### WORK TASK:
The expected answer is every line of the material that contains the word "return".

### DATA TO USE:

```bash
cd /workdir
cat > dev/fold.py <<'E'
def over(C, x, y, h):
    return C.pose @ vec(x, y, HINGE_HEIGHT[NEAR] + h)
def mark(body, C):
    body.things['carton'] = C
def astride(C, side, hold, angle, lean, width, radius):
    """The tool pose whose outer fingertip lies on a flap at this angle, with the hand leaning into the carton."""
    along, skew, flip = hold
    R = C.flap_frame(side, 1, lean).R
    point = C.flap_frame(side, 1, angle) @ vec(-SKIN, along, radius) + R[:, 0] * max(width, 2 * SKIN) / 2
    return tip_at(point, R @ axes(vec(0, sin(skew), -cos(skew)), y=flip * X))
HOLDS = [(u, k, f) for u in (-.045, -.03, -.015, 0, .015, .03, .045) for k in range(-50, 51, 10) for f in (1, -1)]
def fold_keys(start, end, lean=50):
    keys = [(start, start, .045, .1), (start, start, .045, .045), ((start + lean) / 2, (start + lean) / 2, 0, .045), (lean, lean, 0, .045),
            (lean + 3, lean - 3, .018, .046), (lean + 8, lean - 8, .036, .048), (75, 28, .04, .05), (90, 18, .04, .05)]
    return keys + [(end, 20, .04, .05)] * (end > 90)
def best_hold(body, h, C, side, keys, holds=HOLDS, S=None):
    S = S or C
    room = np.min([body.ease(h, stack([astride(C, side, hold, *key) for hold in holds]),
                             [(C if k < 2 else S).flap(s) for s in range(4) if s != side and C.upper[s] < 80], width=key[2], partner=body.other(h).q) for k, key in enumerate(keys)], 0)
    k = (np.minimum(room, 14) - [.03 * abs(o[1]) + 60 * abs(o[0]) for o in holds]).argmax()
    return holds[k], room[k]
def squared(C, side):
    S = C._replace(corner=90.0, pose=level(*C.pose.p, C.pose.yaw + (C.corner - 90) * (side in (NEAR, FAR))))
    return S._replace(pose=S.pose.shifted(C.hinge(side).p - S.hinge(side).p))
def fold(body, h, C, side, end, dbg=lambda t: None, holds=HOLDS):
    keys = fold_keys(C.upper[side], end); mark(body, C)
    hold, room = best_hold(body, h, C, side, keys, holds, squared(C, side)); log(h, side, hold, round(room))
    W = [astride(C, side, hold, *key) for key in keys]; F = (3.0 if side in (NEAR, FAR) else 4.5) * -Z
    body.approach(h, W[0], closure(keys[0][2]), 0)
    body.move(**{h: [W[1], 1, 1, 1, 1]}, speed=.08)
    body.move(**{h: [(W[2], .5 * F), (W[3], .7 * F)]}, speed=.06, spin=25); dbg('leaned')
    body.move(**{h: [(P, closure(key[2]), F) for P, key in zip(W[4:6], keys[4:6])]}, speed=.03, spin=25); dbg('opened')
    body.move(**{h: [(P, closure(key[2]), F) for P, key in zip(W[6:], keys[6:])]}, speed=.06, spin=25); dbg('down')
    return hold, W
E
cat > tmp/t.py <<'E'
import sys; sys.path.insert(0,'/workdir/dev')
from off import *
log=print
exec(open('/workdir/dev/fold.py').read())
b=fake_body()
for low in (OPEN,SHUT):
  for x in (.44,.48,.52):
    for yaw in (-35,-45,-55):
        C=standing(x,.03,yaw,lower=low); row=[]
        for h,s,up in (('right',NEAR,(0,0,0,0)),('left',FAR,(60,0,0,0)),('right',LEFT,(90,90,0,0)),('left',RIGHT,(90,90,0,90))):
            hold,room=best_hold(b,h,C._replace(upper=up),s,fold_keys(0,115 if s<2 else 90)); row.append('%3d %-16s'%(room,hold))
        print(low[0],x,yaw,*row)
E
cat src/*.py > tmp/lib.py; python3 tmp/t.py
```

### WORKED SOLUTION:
    return C.pose @ vec(x, y, HINGE_HEIGHT[NEAR] + h)
    return tip_at(point, R @ axes(vec(0, sin(skew), -cos(skew)), y=flip * X))
    return keys + [(end, 20, .04, .05)] * (end > 90)
    return holds[k], room[k]
    return S._replace(pose=S.pose.shifted(C.hinge(side).p - S.hinge(side).p))
    return hold, W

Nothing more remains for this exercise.